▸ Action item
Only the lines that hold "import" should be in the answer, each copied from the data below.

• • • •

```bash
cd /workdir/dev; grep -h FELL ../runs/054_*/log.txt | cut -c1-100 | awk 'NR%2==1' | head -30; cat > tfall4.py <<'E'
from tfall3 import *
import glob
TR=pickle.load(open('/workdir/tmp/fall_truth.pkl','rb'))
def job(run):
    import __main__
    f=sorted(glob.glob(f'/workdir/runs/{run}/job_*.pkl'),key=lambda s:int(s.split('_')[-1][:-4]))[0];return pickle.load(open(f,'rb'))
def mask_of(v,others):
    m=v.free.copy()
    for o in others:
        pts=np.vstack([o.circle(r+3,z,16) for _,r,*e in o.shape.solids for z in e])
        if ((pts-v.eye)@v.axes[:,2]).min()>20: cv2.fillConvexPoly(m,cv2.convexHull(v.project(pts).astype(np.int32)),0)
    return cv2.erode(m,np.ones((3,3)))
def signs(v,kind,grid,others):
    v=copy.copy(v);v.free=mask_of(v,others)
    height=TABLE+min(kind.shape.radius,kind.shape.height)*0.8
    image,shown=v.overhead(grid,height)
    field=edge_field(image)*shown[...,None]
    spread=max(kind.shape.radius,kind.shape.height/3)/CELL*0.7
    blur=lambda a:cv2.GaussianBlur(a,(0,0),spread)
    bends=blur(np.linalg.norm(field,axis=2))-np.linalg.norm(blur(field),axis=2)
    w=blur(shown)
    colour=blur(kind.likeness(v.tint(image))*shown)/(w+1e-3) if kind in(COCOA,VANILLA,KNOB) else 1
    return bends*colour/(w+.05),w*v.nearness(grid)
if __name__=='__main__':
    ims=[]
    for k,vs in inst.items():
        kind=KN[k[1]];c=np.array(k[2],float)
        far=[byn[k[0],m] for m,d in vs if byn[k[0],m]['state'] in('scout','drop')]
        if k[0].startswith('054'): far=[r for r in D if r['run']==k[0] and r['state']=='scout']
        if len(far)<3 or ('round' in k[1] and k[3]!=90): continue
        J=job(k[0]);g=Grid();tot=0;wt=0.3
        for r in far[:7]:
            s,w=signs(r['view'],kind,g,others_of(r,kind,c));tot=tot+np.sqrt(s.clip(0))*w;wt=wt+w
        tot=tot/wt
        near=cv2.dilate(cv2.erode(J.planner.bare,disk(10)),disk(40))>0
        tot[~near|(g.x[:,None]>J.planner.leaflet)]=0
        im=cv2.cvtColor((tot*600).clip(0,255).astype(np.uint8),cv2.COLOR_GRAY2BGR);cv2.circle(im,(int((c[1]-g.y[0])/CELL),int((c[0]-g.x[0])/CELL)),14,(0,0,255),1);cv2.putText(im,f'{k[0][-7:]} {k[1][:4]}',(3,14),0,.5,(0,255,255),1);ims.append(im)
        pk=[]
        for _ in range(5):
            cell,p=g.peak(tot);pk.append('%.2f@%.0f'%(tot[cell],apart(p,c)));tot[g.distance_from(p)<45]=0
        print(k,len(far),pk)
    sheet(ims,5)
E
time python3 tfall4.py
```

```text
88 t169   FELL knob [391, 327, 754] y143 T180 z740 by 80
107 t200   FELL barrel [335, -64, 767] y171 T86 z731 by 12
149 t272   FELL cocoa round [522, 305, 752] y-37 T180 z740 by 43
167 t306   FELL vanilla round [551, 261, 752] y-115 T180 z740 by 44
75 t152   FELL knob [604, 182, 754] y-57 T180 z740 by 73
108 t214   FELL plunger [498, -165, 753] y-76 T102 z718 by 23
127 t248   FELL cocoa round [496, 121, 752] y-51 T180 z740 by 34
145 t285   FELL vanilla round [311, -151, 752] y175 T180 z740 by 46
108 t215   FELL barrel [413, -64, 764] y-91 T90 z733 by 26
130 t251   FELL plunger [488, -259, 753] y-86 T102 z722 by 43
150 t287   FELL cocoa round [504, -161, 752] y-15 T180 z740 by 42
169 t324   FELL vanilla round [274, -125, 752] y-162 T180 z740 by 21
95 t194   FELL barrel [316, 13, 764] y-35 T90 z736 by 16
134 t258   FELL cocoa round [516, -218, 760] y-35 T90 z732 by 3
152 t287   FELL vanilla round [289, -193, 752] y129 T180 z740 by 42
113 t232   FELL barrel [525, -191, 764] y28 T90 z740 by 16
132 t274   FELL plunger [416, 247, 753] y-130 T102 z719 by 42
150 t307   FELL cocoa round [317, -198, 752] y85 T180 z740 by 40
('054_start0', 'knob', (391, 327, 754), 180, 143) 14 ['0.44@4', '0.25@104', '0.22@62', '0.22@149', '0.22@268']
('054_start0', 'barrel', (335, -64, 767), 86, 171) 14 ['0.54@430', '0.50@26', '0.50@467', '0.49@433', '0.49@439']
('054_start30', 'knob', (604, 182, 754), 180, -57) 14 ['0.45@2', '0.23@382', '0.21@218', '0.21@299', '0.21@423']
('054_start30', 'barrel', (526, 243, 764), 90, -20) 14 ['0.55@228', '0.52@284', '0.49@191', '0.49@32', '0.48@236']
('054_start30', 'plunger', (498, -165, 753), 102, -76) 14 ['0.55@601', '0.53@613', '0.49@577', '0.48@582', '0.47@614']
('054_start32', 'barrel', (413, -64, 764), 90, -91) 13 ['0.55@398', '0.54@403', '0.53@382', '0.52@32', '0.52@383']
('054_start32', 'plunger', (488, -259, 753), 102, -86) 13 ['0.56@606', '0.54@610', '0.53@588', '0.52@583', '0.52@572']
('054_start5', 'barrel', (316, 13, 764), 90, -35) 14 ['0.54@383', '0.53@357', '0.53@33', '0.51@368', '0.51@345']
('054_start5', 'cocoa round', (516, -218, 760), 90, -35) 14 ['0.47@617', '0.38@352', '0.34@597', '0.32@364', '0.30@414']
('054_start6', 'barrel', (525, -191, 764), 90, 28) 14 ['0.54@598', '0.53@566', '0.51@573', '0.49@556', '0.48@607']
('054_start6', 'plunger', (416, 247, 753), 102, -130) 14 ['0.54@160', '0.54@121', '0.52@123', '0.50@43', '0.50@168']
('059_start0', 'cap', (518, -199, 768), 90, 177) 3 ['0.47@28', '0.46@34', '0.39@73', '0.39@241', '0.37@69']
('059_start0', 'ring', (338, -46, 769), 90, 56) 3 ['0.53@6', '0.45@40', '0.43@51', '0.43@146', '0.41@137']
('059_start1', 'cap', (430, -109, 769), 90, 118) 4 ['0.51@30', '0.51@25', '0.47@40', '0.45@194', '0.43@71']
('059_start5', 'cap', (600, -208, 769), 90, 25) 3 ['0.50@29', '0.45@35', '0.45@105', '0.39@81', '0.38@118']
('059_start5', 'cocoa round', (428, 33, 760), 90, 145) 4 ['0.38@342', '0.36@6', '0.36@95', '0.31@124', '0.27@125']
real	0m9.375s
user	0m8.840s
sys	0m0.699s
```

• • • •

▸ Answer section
from tfall3 import *
import glob
    import __main__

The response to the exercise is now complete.